The Slavery in the North (c. 1880-1900) is a striking title from Forain, referring to the industrial working conditions in Northern France—the factory system that Forain's satirical work implicitly compared to the slavery that had been abolished decades earlier. The North of France, with its textile mills and coal mines, was the country's industrial heartland, and the working conditions in its factories and mines were a frequent subject of social commentary during the Third Republic. Forain's title equates these conditions with slavery—a provocative comparison that challenged the bourgeois republic's self-image as a society founded on liberty, equality, and fraternity. The 1880-1900 date places this during the period when industrial labor conditions were a major political issue in France—the rise of socialism, the organization of labor unions, and the factory legislation that the Third Republic was beginning to enact. Forain's treatment of the subject likely emphasizes the gap between the Republic's egalitarian rhetoric and the industrial reality that Northern workers experienced.
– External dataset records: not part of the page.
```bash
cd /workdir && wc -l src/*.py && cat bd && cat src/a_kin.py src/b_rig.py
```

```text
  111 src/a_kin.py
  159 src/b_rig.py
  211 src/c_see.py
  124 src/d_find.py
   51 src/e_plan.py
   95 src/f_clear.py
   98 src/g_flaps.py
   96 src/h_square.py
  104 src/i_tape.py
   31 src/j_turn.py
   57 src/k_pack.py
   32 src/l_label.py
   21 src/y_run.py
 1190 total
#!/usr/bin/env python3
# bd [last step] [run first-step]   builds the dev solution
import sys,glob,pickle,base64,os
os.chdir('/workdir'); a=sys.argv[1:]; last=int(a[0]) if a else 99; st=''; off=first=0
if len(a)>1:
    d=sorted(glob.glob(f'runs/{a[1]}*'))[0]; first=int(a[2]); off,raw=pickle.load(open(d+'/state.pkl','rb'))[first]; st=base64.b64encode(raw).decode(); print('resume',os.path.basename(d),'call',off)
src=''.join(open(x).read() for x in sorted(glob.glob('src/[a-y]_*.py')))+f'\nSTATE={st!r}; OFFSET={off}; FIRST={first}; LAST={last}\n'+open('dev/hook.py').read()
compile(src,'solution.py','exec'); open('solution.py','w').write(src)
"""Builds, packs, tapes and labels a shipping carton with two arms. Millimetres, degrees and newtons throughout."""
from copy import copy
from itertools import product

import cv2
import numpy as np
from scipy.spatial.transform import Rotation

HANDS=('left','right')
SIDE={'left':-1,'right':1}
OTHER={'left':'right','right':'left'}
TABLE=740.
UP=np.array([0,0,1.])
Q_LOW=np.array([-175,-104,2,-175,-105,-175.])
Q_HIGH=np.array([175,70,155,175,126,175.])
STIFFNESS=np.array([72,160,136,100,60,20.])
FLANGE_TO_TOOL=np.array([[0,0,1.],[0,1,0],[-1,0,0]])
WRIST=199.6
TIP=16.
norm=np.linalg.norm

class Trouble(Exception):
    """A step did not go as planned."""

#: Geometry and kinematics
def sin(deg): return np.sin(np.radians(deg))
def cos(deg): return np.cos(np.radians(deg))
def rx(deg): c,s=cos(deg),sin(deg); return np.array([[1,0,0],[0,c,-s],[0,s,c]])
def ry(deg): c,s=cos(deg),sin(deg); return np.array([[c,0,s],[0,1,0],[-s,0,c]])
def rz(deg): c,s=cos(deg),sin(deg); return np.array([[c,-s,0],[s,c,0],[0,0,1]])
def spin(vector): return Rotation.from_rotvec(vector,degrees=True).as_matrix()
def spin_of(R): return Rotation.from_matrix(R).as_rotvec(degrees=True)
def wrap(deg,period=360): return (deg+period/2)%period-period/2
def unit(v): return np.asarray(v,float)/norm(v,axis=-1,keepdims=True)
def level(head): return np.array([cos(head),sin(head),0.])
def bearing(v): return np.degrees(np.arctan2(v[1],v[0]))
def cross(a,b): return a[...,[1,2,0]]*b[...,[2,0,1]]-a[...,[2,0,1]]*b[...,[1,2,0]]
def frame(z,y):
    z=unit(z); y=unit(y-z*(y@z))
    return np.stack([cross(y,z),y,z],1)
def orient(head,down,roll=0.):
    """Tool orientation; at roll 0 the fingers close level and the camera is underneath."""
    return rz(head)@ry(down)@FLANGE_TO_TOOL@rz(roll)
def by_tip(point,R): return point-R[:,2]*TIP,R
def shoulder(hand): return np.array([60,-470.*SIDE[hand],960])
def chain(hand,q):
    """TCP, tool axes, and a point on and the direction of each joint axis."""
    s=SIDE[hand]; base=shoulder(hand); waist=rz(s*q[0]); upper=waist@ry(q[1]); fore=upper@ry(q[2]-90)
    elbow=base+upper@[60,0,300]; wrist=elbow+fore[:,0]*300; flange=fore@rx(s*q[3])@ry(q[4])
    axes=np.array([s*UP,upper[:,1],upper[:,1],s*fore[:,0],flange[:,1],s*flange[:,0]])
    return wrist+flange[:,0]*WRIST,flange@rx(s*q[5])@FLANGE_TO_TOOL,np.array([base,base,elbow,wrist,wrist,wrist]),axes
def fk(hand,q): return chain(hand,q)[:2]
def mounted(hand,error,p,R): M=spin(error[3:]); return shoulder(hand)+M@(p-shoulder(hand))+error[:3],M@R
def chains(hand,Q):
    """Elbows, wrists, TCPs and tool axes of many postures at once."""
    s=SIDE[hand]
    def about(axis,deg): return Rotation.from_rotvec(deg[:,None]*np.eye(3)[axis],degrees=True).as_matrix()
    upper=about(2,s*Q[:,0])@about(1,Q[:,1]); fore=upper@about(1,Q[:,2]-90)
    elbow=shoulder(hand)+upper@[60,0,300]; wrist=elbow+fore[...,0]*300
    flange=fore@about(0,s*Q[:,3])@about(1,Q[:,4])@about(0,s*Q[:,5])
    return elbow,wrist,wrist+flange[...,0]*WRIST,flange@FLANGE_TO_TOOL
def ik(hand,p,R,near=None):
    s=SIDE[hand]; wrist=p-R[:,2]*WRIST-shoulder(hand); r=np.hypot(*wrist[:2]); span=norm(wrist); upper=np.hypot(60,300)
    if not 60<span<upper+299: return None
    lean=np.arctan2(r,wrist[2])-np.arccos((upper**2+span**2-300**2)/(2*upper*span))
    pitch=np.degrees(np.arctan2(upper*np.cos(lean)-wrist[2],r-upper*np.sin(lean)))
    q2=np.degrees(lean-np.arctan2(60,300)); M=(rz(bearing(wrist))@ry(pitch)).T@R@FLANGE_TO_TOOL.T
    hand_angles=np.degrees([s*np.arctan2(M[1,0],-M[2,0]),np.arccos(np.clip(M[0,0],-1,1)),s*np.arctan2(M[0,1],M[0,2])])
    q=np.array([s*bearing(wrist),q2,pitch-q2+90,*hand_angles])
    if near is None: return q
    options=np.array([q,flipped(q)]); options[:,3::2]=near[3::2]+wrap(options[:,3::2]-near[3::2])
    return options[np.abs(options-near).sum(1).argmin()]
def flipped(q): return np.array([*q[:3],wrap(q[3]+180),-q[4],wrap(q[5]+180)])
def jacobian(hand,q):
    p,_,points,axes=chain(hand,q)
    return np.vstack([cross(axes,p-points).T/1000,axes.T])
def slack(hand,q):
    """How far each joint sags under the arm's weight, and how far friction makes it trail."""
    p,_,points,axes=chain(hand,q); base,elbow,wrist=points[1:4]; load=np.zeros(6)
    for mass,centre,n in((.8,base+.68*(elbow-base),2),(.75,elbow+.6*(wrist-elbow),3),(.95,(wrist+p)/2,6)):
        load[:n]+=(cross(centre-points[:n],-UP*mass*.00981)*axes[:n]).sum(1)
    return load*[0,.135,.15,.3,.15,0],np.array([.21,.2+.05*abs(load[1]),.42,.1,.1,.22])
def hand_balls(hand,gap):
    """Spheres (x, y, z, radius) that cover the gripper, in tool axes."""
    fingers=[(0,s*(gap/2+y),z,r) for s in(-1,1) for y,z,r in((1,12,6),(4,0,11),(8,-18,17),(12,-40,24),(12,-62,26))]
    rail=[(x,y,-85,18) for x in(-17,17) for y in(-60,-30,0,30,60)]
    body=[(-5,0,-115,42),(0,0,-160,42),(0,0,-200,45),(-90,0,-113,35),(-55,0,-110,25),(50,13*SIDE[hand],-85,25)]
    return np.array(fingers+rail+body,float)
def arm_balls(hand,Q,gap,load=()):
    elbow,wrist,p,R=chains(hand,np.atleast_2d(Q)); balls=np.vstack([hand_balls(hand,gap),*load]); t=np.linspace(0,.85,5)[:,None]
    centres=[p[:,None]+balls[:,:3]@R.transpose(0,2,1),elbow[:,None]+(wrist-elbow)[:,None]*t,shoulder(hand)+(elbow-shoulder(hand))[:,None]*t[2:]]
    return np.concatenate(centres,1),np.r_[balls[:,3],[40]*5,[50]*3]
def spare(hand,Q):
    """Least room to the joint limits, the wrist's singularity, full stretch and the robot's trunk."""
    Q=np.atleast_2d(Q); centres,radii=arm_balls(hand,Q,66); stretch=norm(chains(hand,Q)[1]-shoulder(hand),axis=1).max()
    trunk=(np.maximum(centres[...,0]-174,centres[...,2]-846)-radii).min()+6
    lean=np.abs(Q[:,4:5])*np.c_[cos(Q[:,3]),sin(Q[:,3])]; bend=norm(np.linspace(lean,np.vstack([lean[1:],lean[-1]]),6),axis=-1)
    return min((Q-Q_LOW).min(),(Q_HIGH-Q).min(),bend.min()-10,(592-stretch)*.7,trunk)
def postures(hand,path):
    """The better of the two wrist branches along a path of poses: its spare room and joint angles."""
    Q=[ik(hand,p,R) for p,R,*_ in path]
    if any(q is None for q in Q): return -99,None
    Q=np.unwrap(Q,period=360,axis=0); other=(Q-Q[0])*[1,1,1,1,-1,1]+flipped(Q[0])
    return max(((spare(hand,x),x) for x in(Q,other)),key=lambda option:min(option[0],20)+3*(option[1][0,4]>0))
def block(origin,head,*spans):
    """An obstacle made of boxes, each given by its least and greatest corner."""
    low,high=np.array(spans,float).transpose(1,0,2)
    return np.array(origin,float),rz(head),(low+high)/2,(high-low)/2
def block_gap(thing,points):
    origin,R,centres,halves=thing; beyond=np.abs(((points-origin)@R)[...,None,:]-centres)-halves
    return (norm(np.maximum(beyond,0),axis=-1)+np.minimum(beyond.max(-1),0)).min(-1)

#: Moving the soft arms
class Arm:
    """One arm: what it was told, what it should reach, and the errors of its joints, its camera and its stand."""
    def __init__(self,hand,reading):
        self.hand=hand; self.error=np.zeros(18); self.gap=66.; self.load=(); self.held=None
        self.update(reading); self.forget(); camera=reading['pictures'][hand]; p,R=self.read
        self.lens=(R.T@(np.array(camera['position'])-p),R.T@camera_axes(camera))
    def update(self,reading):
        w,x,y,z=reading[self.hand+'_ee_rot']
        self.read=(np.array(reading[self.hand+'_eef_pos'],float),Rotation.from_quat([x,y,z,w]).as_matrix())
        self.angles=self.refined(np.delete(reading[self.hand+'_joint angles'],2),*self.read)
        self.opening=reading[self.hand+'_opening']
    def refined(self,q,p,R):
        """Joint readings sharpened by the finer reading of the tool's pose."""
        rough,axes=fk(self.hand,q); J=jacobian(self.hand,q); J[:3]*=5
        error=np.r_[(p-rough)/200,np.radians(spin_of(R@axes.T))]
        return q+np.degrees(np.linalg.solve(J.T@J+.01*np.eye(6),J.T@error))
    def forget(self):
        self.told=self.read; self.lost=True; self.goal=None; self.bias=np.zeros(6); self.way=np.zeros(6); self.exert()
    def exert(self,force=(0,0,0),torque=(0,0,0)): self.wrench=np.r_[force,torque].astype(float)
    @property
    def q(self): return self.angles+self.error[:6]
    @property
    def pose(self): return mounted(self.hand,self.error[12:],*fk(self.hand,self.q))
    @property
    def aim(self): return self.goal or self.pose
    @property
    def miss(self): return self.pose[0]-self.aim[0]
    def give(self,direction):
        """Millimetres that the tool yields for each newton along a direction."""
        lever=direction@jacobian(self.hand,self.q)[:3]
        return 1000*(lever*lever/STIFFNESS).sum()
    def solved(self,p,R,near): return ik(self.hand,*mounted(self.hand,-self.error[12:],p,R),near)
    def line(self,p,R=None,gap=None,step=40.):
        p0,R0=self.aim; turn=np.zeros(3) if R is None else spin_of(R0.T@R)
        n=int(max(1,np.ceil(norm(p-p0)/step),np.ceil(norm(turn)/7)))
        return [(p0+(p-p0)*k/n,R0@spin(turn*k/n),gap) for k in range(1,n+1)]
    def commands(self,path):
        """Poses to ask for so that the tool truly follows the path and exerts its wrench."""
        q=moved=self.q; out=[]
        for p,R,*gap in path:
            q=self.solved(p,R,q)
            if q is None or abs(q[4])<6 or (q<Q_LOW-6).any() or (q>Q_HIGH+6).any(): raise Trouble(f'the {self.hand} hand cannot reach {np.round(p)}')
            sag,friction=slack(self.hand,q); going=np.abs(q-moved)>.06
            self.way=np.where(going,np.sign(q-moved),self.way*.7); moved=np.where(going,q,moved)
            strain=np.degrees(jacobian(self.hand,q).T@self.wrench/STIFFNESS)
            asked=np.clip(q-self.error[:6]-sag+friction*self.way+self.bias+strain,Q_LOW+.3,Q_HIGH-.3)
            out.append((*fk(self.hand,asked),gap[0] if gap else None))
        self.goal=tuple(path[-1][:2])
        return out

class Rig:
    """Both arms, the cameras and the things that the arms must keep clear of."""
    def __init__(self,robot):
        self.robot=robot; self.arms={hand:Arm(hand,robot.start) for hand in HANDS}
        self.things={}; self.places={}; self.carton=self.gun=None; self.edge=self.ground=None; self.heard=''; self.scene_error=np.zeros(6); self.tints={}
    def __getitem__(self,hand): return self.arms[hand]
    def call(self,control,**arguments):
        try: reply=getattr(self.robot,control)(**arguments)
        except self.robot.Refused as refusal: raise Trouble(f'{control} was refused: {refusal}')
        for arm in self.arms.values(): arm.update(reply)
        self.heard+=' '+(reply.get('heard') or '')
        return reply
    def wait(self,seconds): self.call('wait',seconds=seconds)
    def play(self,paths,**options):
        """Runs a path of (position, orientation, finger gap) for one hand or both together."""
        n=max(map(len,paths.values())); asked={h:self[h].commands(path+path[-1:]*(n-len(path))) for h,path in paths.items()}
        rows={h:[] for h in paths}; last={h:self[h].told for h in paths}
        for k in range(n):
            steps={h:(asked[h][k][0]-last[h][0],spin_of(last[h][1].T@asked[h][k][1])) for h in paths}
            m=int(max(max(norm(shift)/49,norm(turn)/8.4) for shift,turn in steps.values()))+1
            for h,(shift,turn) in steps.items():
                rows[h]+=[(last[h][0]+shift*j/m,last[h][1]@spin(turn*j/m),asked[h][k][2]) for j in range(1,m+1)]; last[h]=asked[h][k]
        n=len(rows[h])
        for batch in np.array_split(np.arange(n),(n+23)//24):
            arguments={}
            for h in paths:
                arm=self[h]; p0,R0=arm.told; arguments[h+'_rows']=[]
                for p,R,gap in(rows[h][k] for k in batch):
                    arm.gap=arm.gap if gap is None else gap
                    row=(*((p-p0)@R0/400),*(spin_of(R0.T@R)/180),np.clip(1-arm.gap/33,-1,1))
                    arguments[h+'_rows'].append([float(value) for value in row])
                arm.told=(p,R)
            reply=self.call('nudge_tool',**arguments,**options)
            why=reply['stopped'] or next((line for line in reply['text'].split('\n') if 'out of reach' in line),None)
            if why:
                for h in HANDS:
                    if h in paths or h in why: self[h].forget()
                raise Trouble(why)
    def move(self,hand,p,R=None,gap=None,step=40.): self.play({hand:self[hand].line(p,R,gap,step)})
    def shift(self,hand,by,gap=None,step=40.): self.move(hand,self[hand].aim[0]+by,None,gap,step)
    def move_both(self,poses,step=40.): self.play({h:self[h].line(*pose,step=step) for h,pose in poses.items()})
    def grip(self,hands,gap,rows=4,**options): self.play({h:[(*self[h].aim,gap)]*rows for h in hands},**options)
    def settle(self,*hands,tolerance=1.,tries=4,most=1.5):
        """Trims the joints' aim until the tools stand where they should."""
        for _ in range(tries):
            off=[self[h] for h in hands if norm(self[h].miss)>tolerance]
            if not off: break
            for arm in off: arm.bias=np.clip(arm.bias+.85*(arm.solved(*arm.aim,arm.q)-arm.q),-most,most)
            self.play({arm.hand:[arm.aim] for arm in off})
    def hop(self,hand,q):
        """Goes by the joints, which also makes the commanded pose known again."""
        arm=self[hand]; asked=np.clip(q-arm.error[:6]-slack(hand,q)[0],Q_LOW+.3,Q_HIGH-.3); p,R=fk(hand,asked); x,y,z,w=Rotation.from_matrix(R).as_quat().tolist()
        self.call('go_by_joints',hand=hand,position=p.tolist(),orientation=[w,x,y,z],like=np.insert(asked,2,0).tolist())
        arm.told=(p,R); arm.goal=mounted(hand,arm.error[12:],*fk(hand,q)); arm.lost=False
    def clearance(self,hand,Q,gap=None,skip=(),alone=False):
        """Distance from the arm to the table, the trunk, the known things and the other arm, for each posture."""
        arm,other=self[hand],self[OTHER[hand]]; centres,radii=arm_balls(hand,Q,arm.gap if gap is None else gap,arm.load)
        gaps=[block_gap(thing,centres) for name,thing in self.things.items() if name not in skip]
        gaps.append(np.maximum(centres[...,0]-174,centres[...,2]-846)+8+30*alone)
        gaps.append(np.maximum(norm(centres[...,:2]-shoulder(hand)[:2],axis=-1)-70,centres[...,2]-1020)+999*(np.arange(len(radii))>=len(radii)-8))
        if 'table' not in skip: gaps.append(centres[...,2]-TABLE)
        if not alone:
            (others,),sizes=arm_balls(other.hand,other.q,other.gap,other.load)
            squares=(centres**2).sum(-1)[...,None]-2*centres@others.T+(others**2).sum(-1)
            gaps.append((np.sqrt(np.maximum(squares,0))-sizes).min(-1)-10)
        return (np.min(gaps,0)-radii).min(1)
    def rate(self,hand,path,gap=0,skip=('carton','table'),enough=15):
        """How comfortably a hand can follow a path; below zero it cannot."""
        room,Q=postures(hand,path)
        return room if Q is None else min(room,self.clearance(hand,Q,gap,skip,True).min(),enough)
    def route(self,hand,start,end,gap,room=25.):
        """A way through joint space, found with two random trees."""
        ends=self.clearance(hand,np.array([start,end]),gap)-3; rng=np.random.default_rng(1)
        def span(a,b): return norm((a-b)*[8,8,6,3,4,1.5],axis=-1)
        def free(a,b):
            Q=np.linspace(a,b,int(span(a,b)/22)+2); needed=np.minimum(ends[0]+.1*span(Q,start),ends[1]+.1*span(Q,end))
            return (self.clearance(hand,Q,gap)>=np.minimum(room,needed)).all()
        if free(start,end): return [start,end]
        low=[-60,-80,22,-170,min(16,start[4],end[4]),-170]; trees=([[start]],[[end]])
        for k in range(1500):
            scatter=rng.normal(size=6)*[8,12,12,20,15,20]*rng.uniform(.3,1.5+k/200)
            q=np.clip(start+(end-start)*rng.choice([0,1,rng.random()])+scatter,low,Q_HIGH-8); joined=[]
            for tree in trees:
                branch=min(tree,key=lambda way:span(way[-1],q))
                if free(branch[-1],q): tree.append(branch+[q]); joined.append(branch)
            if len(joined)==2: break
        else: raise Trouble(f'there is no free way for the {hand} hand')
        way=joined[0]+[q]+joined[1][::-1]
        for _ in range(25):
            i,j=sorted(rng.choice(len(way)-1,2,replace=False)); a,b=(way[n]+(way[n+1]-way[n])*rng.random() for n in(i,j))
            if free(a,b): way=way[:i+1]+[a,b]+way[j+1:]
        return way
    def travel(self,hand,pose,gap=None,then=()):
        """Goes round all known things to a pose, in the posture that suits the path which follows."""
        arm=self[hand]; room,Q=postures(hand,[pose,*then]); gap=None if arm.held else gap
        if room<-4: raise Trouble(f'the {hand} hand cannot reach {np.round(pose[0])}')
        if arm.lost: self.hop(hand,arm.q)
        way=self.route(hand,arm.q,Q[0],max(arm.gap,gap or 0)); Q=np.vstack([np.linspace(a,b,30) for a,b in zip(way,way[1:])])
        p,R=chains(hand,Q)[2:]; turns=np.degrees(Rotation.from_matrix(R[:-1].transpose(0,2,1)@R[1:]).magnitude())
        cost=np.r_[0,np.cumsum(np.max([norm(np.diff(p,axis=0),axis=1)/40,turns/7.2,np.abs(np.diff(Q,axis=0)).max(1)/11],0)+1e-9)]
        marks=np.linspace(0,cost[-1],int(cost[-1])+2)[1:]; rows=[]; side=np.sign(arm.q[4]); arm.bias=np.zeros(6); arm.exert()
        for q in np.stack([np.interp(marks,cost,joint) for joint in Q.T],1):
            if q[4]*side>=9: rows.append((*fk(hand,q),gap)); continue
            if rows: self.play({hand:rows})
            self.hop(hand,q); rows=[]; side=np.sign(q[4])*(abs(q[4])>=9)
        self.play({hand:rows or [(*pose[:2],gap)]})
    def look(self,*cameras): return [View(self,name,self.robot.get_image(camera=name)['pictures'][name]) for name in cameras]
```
The painting thus connects Forain's usual satirical target—bourgeois hypocrisy—to the larger economic structures that produced the inequality he documented. The slavery metaphor, provocative in a nation that prided itself on abolishing slavery in its colonies, forces the viewer to confront the conditions that 'liberty' allowed to persist.

Cultural Impact

Forain's industrial subject paintings influenced how working conditions were represented in French art, connecting the Third Republic's egalitarian rhetoric to the industrial reality that contradicted it. The paintings influenced later social realist artists who similarly found subjects in the gap between political ideals and economic reality. The Slavery in the North influenced how the relationship between political liberty and economic exploitation was represented in French visual culture.

Why It Matters

This painting matters because it forces the confrontation between the Third Republic's egalitarian rhetoric and the industrial reality that Northern workers experienced—equating factory conditions with slavery in a nation that prided itself on having abolished slavery. Forain's provocative metaphor challenges the bourgeois republic's self-image and demands that art address the economic structures that liberty allows to persist.